ClassifyDispatch, WeighData, and PaysFee are generic over T, which gets resolved into the tuple of all dispatch arguments except for the origin. The following example illustrates a struct that calculates the weight as m * len(args) where m is a given multiplier and args is the concatenated tuple of all dispatch arguments. In this example, the dispatch class is Operational if the transaction has more than 100 bytes of length in arguments and will pay fees if the encoded length is greater than 10 bytes.

struct LenWeight(u32);
impl<T> WeighData<T> for LenWeight {
    fn weigh_data(&self, target: T) -> Weight {
        let multiplier = self.0;
        let encoded_len = target.encode().len() as u32;
        multiplier * encoded_len
    }
}

impl<T> ClassifyDispatch<T> for LenWeight {
    fn classify_dispatch(&self, target: T) -> DispatchClass {
        let encoded_len = target.encode().len() as u32;
        if encoded_len > 100 {
            DispatchClass::Operational
        } else {
            DispatchClass::Normal
        }
    }
}

impl<T> PaysFee<T> {
    fn pays_fee(&self, target: T) -> Pays {
        let encoded_len = target.encode().len() as u32;
        if encoded_len > 10 {
            Pays::Yes
        } else {
            Pays::No
        }
    }
}

A weight calculator function can also be coerced to the final type of the argument, instead of defining it as a vague type that can be encoded. The code would roughly look like this:

struct CustomWeight;
impl WeighData<(&u32, &u64)> for CustomWeight {
    fn weigh_data(&self, target: (&u32, &u64)) -> Weight {
        ...
    }
}

// given a dispatch:
#[pallet::call]
impl<T: Config<I>, I: 'static> Pallet<T, I> {
    #[pallet::weight(CustomWeight)]
    fn foo(a: u32, b: u64) { ... }
}

In this example, the CustomWeight can only be used in conjunction with a dispatch with a particular signature (u32, u64), as opposed to LenWeight, which can be used with anything because there aren't any assumptions about <T>.

Custom inclusion fee

The following example illustrates how to customize your inclusion fee. You must configure the appropriate associated types in the respective module.

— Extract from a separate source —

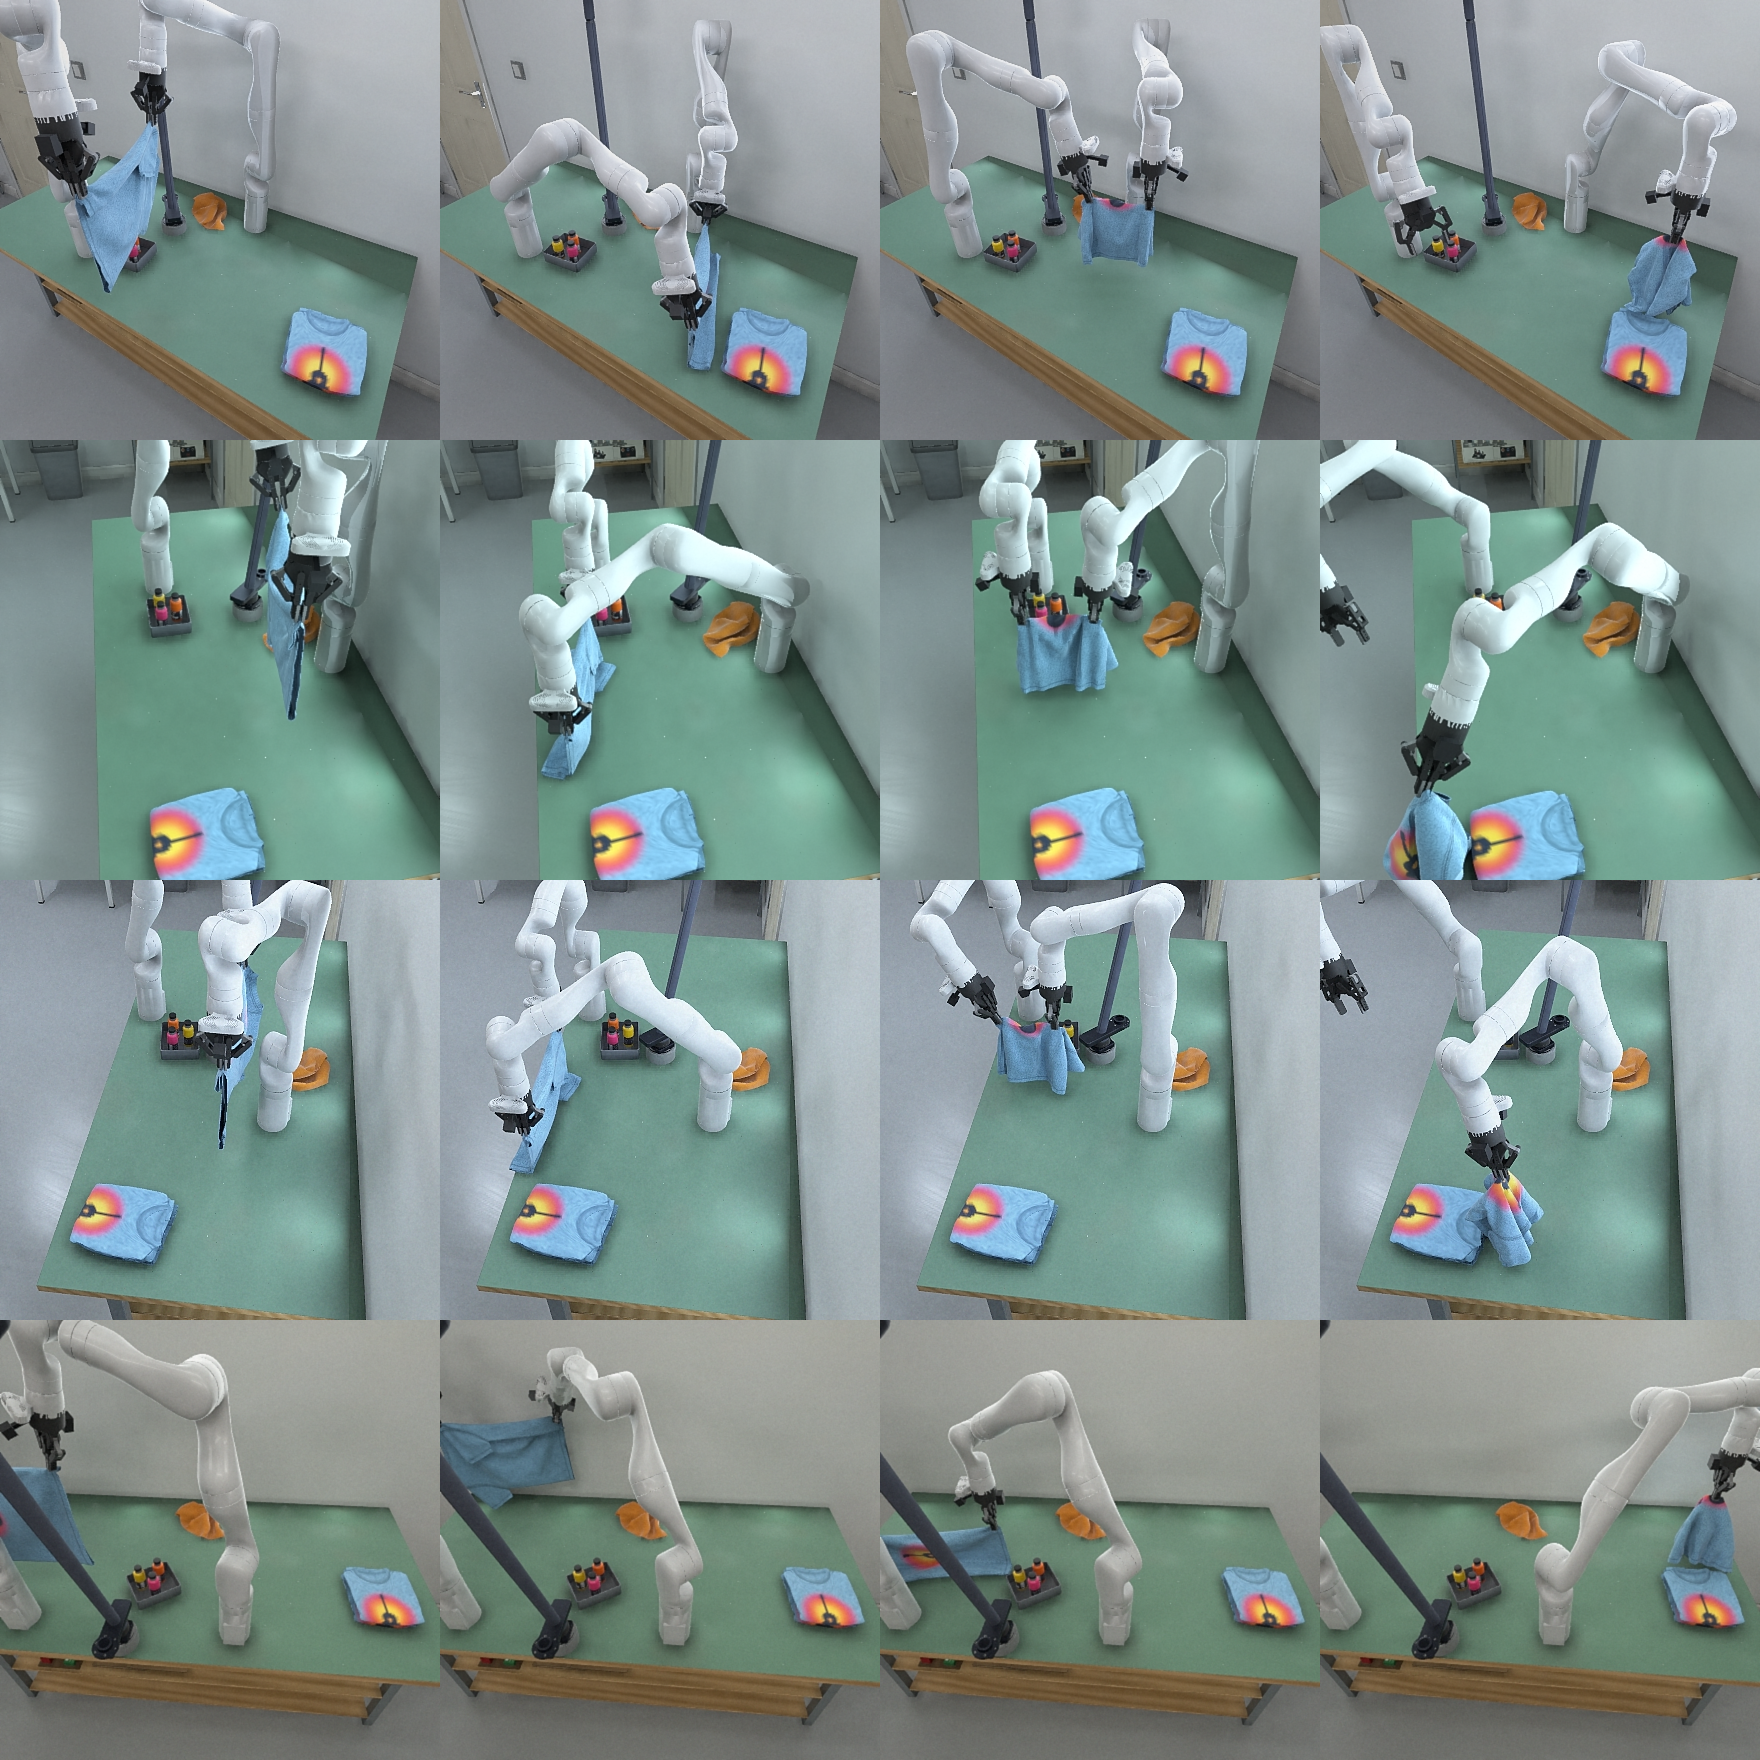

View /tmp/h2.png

// Assume this is the balance type
type Balance = u64;

// Assume we want all the weights to have a `100 + 2 * w` conversion to fees
struct CustomWeightToFee;
impl WeightToFee<Weight, Balance> for CustomWeightToFee {
    fn convert(w: Weight) -> Balance {
        let a = Balance::from(100);
        let b = Balance::from(2);
        let w = Balance::from(w);
        a + b * w
    }
}

parameter_types! {
    pub const ExtrinsicBaseWeight: Weight = 10_000_000;
}

impl frame_system::Config for Runtime {
    type ExtrinsicBaseWeight = ExtrinsicBaseWeight;
}

parameter_types! {
    pub const TransactionByteFee: Balance = 10;
}

impl transaction_payment::Config {
    type TransactionByteFee = TransactionByteFee;
    type WeightToFee = CustomWeightToFee;
    type FeeMultiplierUpdate = TargetedFeeAdjustment<TargetBlockFullness>;
}

struct TargetedFeeAdjustment<T>(sp_std::marker::PhantomData<T>);
impl<T: Get<Perquintill>> WeightToFee<Fixed128, Fixed128> for TargetedFeeAdjustment<T> {
    fn convert(multiplier: Fixed128) -> Fixed128 {
        // Don't change anything. Put any fee update info here.
        multiplier
    }
}

Where to go next

You now know what the weight system is, how it affects transaction fee computation, and how to specify weights for your dispatchable calls. The next step is determining the correct weight to account for the operations your dispatchable performs. You can use Substrate benchmarking functions and frame-benchmarking calls to test your functions with different parameters and empirically determine the correct weight in their worst case scenarios.